En réponse au message :
Le Vatican reconnait qu’il y a d’autres Maciel dans l’Eglise
D’abord, ce qui a marqué la fin du système Maciel, c’est le fait que le Cardinal Ratzinger est devenu pape. Il a pu intervenir directement pour obtenir ce qu’il n’avait pas pu obtenir en n’étant que le préfet de la Congrégation pour la doctrine de la foi.

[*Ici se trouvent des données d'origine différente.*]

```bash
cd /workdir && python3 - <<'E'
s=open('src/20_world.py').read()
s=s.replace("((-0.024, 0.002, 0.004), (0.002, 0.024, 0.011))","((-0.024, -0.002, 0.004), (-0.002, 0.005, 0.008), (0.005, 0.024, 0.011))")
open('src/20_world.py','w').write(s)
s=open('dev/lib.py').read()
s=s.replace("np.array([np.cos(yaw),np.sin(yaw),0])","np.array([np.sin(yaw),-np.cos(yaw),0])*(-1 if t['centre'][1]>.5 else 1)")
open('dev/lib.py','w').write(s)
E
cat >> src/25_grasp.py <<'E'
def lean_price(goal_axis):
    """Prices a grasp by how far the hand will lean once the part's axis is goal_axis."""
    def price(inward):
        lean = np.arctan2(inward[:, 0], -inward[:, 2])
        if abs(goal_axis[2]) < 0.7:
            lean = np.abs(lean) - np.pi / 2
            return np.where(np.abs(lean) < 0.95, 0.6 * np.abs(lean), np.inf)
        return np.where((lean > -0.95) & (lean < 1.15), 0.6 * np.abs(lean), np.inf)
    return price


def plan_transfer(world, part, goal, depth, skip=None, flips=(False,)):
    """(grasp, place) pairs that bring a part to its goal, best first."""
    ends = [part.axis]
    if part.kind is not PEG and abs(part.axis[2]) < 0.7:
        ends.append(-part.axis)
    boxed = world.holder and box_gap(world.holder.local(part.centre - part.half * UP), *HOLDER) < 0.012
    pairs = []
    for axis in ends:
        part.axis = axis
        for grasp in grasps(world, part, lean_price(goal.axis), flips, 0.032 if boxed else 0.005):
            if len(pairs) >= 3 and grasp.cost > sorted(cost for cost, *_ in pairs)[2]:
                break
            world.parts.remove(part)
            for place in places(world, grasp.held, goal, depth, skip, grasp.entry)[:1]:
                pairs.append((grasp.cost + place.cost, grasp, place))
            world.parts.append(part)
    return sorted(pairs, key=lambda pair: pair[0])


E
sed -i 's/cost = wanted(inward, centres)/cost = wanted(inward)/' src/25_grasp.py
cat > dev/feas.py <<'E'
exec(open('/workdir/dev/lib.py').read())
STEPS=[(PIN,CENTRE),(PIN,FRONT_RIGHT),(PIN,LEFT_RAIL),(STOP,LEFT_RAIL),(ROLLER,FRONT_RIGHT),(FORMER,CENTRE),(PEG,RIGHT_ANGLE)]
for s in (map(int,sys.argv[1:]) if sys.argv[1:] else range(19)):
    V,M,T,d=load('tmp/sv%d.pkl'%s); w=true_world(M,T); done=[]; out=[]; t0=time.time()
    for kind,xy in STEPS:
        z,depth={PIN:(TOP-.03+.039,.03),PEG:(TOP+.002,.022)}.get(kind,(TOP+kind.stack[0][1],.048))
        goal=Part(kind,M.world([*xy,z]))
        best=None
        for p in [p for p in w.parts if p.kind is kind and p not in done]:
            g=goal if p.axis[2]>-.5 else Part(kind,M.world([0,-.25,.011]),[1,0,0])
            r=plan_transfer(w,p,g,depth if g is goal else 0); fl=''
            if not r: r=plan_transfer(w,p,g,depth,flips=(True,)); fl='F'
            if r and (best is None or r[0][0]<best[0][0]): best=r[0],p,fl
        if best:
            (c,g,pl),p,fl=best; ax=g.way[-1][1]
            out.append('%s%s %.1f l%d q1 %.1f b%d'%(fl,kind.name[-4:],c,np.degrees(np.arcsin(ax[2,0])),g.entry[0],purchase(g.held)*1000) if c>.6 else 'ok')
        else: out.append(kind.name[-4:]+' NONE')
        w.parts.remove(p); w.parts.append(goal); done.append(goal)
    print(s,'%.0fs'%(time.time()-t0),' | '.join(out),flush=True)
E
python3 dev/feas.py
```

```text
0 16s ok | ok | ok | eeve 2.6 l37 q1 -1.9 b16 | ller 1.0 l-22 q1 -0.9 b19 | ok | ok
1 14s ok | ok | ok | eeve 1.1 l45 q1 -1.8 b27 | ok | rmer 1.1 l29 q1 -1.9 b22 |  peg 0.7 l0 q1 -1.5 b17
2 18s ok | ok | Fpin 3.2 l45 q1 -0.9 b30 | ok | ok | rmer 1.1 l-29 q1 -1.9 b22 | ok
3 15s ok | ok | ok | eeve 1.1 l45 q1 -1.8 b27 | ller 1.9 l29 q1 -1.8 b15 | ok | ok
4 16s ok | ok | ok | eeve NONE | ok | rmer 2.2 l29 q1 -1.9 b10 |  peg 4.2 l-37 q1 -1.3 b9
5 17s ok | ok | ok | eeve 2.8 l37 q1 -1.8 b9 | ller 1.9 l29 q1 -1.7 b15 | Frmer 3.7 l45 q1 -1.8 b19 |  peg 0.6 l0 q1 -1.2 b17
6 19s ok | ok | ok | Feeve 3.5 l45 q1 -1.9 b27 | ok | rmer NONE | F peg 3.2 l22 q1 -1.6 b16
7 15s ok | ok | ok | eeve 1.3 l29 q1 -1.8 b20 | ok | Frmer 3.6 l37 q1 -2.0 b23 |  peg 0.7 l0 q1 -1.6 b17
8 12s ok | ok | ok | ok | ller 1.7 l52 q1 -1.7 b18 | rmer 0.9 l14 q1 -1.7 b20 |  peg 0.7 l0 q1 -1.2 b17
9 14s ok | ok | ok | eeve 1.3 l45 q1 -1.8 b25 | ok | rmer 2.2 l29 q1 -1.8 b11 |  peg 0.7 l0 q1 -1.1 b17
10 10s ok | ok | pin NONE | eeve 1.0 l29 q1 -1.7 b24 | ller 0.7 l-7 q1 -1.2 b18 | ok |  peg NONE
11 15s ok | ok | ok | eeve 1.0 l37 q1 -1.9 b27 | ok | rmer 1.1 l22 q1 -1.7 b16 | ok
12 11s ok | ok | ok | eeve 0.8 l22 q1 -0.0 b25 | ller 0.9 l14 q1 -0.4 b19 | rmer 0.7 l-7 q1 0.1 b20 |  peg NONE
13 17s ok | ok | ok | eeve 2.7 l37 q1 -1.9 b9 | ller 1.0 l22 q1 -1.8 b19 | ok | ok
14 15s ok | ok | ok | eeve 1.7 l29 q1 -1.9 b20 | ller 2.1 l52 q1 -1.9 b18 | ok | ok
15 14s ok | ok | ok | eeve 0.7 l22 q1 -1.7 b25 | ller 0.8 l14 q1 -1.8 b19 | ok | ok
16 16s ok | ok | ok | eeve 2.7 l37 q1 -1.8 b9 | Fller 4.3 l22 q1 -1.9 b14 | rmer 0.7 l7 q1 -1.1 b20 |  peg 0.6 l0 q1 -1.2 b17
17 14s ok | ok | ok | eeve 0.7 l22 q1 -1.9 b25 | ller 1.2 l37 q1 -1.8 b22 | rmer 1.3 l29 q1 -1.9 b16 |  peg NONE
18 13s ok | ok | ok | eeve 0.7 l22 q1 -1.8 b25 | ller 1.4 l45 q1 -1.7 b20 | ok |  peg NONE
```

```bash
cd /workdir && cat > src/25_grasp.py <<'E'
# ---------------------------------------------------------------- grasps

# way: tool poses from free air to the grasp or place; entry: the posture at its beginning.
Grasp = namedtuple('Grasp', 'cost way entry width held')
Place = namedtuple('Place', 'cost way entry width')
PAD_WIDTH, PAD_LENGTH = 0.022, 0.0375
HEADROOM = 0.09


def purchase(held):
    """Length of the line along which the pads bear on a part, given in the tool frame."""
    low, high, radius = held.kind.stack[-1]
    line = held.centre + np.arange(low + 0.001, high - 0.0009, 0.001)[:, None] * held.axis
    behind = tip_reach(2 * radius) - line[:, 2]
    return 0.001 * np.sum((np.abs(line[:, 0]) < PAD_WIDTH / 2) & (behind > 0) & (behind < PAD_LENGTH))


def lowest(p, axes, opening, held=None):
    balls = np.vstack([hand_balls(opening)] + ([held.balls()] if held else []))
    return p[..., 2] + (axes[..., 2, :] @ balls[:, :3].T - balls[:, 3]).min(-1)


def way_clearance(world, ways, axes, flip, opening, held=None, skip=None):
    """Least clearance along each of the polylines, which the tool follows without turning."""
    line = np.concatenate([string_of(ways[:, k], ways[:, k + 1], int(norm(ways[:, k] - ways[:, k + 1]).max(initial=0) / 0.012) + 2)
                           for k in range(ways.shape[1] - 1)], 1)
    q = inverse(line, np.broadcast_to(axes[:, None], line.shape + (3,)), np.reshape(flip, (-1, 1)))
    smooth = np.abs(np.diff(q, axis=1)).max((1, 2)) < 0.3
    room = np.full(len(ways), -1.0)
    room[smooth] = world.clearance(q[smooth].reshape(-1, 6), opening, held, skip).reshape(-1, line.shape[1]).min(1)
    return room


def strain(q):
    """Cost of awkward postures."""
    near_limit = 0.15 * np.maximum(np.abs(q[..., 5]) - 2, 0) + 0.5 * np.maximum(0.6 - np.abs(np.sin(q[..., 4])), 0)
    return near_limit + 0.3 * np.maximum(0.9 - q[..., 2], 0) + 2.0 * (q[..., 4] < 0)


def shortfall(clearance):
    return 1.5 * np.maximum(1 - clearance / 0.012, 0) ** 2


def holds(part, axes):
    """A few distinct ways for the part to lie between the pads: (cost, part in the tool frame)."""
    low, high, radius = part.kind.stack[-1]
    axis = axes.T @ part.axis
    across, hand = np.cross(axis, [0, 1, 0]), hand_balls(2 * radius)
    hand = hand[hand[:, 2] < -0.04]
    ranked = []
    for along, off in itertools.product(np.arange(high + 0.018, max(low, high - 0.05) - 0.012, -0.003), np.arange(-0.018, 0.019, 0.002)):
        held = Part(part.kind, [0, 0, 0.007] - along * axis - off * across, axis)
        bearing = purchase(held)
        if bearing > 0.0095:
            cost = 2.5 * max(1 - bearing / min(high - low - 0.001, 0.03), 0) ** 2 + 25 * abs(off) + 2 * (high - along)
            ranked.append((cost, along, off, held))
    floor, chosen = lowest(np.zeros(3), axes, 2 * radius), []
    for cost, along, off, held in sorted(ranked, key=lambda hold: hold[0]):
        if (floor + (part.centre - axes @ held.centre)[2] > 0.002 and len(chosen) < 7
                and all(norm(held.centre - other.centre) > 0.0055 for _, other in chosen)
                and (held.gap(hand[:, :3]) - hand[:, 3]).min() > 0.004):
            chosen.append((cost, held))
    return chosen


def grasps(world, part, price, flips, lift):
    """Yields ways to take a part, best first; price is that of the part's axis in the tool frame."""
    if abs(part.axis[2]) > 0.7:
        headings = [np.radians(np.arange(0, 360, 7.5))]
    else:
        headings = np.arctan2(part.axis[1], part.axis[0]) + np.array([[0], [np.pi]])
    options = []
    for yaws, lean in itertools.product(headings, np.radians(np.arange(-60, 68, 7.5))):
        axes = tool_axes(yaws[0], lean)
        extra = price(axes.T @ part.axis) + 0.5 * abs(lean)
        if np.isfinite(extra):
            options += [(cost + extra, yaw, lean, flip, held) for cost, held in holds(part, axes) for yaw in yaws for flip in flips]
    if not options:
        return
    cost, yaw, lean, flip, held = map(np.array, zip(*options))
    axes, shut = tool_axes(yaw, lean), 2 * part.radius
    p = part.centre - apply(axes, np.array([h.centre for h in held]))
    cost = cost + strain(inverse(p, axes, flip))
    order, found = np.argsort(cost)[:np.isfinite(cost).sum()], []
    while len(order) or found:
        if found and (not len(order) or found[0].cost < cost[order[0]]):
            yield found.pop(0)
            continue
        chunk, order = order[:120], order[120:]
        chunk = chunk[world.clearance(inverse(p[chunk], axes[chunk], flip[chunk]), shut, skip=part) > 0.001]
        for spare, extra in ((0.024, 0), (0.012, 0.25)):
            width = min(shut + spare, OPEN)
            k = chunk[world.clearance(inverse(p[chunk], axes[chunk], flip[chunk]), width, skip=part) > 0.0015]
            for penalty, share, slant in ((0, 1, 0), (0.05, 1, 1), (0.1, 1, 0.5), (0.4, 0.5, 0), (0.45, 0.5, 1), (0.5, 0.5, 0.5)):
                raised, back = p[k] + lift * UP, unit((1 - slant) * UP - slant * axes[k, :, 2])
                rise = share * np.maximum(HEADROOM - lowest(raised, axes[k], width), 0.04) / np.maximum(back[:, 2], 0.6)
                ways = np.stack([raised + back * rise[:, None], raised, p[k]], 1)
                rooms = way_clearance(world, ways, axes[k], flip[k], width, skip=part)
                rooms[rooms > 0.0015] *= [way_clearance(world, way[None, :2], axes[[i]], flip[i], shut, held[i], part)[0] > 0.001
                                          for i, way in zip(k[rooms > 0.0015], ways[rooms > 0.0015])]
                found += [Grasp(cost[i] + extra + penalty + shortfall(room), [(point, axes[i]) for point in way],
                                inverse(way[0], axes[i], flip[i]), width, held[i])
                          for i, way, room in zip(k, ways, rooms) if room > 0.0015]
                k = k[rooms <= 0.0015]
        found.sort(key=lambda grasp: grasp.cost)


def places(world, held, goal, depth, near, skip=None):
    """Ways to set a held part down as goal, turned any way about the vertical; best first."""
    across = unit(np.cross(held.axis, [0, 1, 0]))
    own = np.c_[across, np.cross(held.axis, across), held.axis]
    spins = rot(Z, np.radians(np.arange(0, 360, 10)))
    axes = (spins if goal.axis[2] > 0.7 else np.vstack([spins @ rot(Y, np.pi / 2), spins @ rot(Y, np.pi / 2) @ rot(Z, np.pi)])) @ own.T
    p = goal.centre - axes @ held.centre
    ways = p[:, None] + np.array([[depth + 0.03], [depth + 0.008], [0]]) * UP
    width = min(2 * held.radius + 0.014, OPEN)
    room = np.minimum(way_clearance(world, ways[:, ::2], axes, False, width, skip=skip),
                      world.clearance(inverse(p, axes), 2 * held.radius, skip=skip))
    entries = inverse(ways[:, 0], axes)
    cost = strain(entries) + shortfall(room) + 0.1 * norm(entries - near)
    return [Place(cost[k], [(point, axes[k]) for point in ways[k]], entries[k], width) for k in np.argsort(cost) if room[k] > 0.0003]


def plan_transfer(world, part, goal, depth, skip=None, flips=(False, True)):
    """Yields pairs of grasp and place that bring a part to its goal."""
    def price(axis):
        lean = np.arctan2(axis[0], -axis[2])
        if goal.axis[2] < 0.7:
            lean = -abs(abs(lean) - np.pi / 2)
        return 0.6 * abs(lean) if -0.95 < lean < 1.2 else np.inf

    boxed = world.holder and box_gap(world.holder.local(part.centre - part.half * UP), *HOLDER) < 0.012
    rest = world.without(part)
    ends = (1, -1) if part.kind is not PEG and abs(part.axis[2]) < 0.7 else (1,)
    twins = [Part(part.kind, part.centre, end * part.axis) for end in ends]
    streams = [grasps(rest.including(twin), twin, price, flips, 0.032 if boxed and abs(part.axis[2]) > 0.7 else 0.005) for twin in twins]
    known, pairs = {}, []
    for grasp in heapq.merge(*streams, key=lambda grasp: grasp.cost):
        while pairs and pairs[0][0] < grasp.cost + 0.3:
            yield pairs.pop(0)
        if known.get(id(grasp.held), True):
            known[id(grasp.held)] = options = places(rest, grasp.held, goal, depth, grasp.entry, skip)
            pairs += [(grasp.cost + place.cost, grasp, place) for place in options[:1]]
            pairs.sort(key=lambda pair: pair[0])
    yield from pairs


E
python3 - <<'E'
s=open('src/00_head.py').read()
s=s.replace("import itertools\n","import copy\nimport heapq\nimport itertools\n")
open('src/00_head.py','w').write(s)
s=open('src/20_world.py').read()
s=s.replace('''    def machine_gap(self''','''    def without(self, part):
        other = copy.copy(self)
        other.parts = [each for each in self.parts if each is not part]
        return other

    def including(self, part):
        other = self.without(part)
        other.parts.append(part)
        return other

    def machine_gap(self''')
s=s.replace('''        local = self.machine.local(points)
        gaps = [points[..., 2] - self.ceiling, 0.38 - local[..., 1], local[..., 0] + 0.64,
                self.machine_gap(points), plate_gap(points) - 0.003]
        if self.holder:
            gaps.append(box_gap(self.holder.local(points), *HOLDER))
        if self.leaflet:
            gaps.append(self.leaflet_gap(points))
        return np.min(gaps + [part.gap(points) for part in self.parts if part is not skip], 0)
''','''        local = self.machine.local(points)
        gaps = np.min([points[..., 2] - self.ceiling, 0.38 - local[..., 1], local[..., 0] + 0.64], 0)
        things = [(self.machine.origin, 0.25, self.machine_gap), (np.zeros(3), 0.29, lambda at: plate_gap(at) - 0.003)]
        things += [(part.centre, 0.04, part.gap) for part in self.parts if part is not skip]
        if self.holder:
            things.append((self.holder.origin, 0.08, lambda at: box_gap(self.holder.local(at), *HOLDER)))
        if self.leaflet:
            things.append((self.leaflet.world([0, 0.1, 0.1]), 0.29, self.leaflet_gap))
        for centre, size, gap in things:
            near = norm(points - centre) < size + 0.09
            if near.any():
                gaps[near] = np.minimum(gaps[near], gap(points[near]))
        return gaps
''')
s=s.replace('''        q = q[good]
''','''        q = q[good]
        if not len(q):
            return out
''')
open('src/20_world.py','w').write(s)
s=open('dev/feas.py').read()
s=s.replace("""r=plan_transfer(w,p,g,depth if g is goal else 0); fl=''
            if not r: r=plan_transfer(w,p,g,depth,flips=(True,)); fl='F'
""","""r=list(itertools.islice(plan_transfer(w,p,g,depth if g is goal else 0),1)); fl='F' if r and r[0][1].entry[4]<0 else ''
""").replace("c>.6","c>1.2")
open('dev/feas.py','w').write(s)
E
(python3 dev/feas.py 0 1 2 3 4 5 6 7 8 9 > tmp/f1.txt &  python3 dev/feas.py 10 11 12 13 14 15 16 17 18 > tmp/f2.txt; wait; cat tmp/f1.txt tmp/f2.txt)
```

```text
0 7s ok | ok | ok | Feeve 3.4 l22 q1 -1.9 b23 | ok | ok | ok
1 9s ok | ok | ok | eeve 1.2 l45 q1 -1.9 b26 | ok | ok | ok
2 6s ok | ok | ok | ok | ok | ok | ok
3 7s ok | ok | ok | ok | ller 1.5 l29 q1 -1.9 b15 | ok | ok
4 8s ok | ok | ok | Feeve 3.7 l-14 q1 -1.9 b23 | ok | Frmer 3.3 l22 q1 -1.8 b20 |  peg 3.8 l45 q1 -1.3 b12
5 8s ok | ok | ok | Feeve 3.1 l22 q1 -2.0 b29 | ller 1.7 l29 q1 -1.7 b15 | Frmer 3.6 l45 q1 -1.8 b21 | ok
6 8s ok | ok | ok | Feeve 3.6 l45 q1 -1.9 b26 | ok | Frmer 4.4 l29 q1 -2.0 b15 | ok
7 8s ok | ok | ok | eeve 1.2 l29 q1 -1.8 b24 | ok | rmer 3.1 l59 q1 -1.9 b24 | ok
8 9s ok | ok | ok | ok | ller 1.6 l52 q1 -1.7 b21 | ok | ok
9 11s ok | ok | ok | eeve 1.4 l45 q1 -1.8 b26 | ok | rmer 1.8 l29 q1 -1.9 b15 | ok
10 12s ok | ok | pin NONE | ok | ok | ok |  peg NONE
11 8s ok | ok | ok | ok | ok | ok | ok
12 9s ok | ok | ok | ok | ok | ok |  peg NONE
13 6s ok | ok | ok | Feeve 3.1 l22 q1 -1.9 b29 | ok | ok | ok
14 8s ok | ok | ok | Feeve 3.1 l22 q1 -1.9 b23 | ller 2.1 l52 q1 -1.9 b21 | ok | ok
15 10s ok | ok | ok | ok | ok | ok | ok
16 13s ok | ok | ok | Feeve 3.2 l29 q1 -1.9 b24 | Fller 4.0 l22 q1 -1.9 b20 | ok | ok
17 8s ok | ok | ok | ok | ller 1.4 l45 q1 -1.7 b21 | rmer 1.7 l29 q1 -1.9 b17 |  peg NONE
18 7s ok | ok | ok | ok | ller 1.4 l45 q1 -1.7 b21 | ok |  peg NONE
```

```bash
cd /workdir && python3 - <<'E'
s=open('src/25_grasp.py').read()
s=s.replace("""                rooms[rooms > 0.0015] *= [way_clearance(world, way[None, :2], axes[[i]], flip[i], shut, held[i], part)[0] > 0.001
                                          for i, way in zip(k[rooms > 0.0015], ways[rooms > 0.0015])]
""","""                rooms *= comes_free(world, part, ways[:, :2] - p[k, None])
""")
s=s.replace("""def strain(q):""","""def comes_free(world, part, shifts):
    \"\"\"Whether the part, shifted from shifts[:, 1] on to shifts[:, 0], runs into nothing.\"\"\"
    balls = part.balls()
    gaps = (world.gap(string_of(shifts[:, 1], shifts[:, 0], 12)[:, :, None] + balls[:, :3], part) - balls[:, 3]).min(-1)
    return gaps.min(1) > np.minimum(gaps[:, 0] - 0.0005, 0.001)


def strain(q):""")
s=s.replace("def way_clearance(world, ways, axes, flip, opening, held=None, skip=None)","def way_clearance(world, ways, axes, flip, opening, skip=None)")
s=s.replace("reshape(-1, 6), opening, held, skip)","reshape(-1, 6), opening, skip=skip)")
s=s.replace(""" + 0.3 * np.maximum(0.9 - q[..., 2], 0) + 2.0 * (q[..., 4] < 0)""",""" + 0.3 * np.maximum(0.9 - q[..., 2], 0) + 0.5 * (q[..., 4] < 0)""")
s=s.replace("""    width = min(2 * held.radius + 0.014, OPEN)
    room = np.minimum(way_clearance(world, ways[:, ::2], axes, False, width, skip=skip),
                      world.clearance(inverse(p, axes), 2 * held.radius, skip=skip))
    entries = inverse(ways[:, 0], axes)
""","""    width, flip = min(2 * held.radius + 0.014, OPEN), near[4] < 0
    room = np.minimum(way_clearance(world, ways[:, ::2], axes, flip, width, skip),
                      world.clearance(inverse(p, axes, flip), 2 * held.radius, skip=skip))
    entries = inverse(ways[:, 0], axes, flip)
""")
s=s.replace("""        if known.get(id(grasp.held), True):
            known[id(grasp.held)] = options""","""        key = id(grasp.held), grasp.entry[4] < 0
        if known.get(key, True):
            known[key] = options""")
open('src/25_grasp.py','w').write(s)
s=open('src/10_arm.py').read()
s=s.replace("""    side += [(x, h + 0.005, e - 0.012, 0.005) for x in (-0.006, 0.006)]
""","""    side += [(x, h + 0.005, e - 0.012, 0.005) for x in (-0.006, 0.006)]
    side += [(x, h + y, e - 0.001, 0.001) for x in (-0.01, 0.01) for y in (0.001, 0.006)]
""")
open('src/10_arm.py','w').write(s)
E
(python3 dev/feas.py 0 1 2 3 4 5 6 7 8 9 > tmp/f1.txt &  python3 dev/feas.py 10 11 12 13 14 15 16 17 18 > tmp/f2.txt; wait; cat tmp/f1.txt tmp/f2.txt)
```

C’est dire en effet que les complicité étaient bien installées en effet jusque dans la Curie romaine, aveuglée ou séduite. Le diable sait y faire pour se déguiser en ange de lumière. Mais je ne confonds pas la Curie romaine avec la Sainte Église, la personne et le personnel de l’Église, même s’il y a un lien entre les deux.
Dans ma communauté, nous avons un ancien de la légion. Il y est entré, attiré par un idéal de sainteté. Et il y a passé des années en faisant du bien, persuadé que l’œuvre était bonne. Il a été trompé comme les autres, cela lui a pris des années pour s’en rendre compte, et des années pour s’en remettre. Il ne dit pas qu’on a eu tort de ne pas dissoudre cette communauté, ni qu’on a eu raison de la conserver. Simplement, que l’avenir le dira.
Pouvait-on nier tout cet idéal de sainteté authentique qui animait une immense partie de cette communauté ? Certes, un poison a été semé, et il faudra du temps pour l’en guérir. Peut-être est-ce une tâche impossible ? Mais peut-être est-ce désespérer de la grâce de croire que l’on est tombé tellement bas que même Dieu ne peut pas nous sauver.
Certes beaucoup d’œuvres et d’actions n’avaient que l’apparence du bien, et n’étaient là que pour faire du chiffre, persuader d’une œuvre bonne. Mais pouvez vous dire cela d’absolument tous les membres de la communauté ? C’est faire peu de cas de tous ceux qui y sont entrés pour s’y sanctifier, et on sincèrement voulu et cru faire le bien pendant tant d’années. Ce serait aussi une grave injustice. Ce serait vraiment jeter le bon grain avec l’ivraie.
Lorsque du bien est fait en vue d’un mal, la fin ne justifiant pas les moyens, c’est tout l’acte qui est mauvais. Mais qui est mauvais pour celui qui pose cet acte, pas nécessairement pour les intermédiaires. Si je vais à la pharmacie pour acheter un médicament qui va sauver une vie, c’est un acte bon. Mais si j’utilise ce même médicament pour empoisonner quelqu’un, c’est un acte mauvais. Un acte mauvais pour moi qui vais l’administer, pas pour le pharmacien qui me l’a procuré.
Dans une œuvre d’ensemble, même si le fondateur a fondé une communauté dans un but pervers, il reste qu’un certain bien a été fait, et que ceux qui l’ont fait sans être complice du mal ont pu faire du bien.
Le mal corrompt tout : oui, à condition de lui ouvrir les portes.